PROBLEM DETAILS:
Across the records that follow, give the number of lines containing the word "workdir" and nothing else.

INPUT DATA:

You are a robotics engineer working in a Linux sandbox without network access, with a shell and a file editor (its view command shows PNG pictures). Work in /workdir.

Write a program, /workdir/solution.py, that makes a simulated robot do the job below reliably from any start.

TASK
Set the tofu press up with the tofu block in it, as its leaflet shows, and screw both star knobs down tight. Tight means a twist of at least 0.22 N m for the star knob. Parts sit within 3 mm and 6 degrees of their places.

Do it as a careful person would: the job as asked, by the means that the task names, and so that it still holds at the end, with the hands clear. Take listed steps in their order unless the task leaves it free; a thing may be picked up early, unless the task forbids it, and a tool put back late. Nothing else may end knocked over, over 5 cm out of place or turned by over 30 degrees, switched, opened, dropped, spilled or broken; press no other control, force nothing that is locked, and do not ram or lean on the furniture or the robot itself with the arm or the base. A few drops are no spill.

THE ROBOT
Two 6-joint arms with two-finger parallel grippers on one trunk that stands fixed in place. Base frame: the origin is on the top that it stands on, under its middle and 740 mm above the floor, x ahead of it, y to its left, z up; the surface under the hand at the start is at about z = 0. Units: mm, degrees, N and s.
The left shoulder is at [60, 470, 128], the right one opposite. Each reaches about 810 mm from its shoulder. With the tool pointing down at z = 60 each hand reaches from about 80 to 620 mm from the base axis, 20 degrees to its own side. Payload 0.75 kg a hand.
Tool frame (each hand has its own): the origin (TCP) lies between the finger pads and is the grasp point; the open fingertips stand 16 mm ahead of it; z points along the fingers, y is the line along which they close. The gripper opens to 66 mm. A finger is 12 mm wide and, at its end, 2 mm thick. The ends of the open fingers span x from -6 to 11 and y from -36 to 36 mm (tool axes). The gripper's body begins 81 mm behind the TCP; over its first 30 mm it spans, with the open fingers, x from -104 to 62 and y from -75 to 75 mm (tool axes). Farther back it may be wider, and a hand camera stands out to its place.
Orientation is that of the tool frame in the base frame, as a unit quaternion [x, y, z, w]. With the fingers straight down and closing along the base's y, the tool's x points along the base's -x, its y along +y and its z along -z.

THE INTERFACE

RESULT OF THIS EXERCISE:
2